By Sarah Kaufman. There may have been little magic in the Ballet Nacional de Cuba’s “Magic of Dance” program Tuesday at the Kennedy Center Opera House, but there were hints of enchantment. All but one of the works in this showcase of excerpts were commonplace, and Artistic Director Alicia Alonso’s arrangements of the original choreography were ordinary and unsurprising across the board. But in most cases, these engaging dancers locked into an easy rapport with the audience. And a few of the performances revealed glimmers of true life.

It was a decidedly strange program, nonetheless: “Giselle’s” ghostly love story was followed by the bright fairy-tale celebrations of “Sleeping Beauty’s” third act and “The Nutcracker’s” second. “Swan Lake’s” moonlit mysteries came on the heels of “Don Quixote’s” straightforward stunt show.

And the most charming musical moment, the “Fiesta criolla” movement of Louis Moreau Gottschalk’s “A Night in the Tropics” symphony, was tacked onto the end of a long evening. As the hip-shaking, maraca- and guiros-embellished accompaniment to “Gottschalk Symphony,” it demanded sassier, more suggestive entanglements than Alonso’s foursquare display of mass cuteness.

Throughout much of the program, in fact, the dancers seemed ensnared in rote performances, with each flip of the hands and tilt of the chin hitting a musical exclamation point. But these made the freer, more interpretive displays all the more engaging by contrast. Anette Delgado’s intuitive musicality pulled you into her mournful afterlife even though there was no first-act setup of her story; her soft, bursting jump and airy footwork made plain that this was no mortal maiden. Dani Hernandez, as Albrecht, her grieving lover, matched her in that essential but rarely seen romantic-era lightness, with his long legs and supple feet.

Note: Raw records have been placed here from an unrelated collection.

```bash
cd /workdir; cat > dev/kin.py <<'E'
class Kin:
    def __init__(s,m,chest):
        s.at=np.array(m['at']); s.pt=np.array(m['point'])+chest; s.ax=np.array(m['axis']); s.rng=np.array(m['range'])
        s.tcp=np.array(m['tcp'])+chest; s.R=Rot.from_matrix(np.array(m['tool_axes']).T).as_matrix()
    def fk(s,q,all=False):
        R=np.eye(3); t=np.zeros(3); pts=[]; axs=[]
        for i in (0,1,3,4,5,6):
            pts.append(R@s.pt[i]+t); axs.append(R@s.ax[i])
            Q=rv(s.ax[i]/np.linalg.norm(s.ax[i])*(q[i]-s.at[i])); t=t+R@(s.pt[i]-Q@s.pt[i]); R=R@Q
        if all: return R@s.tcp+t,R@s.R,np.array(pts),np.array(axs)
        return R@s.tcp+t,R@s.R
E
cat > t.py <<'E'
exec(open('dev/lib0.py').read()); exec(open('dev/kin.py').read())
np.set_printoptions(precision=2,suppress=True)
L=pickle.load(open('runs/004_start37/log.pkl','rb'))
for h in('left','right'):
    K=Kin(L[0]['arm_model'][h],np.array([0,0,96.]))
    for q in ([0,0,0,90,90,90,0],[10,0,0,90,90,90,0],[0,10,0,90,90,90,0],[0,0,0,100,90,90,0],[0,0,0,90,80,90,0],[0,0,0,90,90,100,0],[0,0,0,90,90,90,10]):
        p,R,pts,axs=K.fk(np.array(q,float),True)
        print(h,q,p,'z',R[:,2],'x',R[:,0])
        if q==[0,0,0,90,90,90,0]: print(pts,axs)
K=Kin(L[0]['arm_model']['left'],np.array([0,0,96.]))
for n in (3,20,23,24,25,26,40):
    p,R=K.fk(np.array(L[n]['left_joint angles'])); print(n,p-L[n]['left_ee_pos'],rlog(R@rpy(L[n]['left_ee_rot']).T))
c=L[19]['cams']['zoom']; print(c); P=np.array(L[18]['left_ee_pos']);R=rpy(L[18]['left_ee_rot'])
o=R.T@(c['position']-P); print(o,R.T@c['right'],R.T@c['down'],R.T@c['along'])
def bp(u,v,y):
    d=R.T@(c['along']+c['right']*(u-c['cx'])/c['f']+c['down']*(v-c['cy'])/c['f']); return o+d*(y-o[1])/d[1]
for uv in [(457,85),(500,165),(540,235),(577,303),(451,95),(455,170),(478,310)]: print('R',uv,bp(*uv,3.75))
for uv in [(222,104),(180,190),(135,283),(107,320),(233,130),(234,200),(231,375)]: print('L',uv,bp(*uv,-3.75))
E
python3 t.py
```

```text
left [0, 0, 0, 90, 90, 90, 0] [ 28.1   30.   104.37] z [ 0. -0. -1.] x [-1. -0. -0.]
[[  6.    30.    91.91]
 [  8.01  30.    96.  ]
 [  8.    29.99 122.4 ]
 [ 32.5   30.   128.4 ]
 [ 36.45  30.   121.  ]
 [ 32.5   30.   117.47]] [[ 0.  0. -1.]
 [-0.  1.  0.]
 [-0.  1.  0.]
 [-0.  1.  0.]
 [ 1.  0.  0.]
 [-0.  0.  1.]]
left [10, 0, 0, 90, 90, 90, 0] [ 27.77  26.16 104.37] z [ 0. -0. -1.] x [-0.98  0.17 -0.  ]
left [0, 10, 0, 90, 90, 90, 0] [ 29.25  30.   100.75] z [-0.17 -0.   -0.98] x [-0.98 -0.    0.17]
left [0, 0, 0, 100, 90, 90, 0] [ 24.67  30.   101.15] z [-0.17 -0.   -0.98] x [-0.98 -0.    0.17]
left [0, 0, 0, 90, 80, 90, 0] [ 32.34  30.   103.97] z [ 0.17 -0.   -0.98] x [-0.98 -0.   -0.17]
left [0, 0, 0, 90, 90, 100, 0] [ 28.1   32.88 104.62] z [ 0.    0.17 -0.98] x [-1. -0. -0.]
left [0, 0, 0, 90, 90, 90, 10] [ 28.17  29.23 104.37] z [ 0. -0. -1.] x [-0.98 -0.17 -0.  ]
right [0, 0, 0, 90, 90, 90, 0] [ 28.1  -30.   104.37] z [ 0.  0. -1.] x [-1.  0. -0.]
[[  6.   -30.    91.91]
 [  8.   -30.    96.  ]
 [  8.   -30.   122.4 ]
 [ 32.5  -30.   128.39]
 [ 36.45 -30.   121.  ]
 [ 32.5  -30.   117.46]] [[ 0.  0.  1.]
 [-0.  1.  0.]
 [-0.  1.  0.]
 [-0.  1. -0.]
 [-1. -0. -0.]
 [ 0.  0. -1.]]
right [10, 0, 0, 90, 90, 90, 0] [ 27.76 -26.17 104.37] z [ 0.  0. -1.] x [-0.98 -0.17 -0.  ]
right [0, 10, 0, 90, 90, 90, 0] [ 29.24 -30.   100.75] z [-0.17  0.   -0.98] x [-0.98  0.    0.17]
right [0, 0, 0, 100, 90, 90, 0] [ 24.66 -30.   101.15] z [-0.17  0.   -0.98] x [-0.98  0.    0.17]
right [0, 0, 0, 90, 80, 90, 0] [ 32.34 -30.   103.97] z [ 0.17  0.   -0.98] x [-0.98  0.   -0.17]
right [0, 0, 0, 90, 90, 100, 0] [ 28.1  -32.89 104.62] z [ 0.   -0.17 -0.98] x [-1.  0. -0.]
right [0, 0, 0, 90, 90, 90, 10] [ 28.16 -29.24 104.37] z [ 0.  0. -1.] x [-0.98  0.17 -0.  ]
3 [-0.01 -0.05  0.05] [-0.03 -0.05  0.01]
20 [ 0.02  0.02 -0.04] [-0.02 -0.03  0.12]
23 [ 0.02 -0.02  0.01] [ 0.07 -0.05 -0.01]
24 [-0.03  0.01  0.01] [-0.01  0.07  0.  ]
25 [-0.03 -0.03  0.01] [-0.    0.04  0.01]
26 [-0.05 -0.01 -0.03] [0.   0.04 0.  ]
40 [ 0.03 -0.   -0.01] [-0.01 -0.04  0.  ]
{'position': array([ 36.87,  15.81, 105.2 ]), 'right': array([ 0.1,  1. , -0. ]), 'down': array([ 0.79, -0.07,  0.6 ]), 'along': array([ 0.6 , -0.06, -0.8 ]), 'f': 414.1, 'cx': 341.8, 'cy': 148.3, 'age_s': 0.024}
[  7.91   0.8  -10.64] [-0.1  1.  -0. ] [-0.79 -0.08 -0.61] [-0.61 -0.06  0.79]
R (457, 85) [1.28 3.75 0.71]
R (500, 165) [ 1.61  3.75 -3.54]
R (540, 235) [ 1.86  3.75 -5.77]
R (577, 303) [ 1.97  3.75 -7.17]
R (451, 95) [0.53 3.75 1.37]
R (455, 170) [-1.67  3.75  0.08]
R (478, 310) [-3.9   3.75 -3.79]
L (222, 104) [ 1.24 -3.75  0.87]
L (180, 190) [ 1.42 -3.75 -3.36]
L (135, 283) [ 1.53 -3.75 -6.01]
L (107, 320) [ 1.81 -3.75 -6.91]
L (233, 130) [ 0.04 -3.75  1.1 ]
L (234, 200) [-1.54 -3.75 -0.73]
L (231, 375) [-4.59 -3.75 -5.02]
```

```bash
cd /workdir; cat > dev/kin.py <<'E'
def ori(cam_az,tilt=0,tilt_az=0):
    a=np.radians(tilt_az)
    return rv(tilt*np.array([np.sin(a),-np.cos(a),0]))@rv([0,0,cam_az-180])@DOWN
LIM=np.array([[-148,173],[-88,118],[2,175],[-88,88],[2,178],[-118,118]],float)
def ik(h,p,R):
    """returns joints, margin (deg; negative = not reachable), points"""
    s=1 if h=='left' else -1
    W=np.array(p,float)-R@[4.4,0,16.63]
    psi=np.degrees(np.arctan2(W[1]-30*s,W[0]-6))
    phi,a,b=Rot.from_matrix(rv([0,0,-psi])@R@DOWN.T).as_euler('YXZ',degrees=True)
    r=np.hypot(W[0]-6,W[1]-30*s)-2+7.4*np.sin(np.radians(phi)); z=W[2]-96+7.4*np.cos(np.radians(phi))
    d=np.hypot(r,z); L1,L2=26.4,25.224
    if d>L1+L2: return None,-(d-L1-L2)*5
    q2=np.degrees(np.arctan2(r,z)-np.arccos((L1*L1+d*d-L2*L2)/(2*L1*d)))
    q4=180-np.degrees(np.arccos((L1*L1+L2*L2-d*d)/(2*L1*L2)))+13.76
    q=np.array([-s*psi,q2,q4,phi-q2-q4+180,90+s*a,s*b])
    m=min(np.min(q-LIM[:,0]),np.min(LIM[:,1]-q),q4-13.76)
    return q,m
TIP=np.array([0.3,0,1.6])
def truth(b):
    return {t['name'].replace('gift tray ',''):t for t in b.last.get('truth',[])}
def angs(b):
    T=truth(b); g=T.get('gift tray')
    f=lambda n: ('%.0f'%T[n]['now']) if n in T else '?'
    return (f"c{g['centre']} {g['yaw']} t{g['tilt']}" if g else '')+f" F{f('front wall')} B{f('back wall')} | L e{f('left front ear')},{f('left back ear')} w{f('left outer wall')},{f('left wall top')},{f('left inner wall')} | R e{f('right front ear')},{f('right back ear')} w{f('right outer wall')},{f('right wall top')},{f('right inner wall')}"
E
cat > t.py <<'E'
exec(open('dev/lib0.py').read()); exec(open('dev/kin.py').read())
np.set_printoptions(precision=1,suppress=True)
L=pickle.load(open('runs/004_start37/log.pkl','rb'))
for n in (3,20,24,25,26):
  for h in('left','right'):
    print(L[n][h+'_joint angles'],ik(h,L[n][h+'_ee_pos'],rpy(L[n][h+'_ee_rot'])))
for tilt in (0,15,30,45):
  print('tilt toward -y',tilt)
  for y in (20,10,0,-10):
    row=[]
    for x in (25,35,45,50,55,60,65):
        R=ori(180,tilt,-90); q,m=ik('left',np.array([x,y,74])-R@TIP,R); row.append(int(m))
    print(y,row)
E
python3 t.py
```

The evening’s sparks, such as there were, flared in the scenes from “Coppelia,” with its assertive, heel-clicking mazurka and the winsome pairing of Grettel Morejon and Osiel Gounod, who oozed the kind of enveloping warmth and authentic cheer we’re accustomed to seeing from the Cubans. More of that is on tap for the remainder of the company’s stay, if we’re to go by the “Don Quixote” excerpt that followed. Viengsay Valdes and Alejandro Virelles gave us a promising taste of Thursday’s production, when they will lead the cast in the full-length account.

But it wasn’t only Valdes’s impossibly long balances — they’re meant to impress, and they do — that thrilled here. It was the depth of talent among the company’s men, a princely stable of toreros bucking for a bigger bullring. You don’t show off talent like this in small corrals but in a sprawling space, the physical and emotional landscape of an evening-length ballet. And in that setting, it will be interesting to see this company run at top speed.

Ballet Nacional de Cuba performs the full-length “Don Quixote” Thursday through Sunday.